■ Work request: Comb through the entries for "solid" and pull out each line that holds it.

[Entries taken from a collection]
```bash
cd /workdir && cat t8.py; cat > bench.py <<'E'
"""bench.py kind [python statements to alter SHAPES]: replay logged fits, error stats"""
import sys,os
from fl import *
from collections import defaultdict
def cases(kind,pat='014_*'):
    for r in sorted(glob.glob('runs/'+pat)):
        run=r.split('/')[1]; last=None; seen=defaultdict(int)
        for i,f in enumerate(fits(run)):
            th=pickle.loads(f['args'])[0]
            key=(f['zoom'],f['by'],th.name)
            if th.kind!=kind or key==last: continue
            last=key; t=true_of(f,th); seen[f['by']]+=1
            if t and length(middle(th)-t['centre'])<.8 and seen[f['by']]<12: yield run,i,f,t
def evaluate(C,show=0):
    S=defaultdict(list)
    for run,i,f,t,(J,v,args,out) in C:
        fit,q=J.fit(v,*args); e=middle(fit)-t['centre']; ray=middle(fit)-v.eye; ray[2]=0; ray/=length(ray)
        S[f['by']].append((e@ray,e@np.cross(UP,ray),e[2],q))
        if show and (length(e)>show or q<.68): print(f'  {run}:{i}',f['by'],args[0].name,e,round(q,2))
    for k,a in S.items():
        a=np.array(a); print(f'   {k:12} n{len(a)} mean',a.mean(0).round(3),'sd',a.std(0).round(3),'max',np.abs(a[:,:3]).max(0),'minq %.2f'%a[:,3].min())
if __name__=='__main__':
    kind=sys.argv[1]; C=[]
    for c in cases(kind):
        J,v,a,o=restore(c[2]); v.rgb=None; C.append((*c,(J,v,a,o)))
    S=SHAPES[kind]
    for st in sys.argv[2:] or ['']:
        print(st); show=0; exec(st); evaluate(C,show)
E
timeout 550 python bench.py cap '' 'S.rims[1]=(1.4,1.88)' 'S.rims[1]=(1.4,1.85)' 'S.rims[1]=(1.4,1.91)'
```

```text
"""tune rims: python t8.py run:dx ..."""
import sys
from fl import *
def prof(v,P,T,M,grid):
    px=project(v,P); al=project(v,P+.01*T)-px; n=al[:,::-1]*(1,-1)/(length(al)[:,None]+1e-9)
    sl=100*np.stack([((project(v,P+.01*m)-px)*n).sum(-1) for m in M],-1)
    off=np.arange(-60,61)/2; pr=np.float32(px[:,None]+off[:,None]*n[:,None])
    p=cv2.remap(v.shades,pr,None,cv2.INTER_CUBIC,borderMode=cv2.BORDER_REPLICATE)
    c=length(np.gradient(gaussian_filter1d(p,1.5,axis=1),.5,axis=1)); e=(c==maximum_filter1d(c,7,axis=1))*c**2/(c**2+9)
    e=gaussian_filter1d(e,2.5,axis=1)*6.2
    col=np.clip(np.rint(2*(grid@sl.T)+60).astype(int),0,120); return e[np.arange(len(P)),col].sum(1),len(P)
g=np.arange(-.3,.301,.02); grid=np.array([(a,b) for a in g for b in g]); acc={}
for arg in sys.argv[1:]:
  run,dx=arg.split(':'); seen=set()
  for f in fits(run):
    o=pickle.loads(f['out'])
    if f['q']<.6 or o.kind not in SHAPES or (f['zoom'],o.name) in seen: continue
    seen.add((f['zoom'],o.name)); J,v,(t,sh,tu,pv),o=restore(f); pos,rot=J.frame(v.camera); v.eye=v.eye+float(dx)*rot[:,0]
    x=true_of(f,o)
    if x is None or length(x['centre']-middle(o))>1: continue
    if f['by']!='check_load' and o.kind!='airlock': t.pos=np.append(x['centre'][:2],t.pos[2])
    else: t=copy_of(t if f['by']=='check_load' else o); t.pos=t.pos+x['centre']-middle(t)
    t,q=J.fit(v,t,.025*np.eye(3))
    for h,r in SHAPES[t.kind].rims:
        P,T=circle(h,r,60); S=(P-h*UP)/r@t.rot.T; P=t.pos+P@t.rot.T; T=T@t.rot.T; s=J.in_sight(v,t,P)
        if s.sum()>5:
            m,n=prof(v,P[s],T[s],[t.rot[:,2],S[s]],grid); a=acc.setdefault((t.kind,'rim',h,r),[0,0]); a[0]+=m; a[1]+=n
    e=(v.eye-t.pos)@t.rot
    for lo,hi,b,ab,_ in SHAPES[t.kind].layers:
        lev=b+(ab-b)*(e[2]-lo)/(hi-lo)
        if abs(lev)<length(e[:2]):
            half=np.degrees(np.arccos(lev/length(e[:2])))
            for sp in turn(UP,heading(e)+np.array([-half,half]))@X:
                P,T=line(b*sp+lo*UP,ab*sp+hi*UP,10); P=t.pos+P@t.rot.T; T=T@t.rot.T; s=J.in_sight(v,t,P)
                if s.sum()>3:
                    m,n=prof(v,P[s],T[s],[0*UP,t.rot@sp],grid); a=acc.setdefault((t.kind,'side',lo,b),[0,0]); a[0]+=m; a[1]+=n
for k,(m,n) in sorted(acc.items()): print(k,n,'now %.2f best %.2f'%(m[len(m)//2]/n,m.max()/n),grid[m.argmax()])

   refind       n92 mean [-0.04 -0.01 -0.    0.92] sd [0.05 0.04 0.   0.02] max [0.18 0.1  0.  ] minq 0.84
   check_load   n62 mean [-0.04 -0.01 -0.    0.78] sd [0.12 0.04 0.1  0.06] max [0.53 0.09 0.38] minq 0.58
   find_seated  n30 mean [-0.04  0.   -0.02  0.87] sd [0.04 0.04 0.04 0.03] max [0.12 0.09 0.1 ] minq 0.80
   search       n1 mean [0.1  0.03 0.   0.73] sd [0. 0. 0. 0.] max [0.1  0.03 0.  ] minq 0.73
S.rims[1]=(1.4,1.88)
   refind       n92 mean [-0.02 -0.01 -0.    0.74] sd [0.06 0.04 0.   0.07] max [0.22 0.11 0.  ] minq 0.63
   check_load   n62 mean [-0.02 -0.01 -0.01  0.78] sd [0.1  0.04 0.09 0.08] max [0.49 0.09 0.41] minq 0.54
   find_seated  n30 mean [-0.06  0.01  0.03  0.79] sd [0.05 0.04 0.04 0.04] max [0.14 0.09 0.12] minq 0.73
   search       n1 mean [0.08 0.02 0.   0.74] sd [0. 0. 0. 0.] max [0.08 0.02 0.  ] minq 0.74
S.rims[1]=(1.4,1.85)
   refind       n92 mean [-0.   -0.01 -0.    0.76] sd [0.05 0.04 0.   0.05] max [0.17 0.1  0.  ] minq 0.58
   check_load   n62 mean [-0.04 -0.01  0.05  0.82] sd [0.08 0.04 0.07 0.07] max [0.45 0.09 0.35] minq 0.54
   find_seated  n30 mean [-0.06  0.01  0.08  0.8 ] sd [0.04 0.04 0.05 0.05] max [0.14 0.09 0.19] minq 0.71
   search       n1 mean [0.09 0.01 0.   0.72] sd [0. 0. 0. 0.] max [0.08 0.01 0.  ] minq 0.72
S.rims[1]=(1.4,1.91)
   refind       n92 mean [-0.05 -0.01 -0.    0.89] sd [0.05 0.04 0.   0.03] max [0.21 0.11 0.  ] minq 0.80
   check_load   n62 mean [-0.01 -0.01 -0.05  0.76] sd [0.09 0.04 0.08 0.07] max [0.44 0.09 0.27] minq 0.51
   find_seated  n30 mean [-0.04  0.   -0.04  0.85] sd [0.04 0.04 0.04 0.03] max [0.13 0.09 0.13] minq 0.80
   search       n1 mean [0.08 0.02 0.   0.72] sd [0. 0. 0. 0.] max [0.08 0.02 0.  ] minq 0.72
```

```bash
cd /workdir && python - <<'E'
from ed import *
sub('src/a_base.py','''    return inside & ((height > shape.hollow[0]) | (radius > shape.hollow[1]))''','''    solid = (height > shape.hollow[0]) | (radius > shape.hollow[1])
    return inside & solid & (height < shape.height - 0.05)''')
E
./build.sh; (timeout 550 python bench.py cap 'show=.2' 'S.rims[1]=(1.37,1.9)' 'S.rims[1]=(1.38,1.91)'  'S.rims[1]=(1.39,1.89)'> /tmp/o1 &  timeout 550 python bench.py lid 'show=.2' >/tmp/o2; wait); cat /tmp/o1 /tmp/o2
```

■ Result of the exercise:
sub('src/a_base.py','''    return inside & ((height > shape.hollow[0]) | (radius > shape.hollow[1]))''','''    solid = (height > shape.hollow[0]) | (radius > shape.hollow[1])
    return inside & solid & (height < shape.height - 0.05)''')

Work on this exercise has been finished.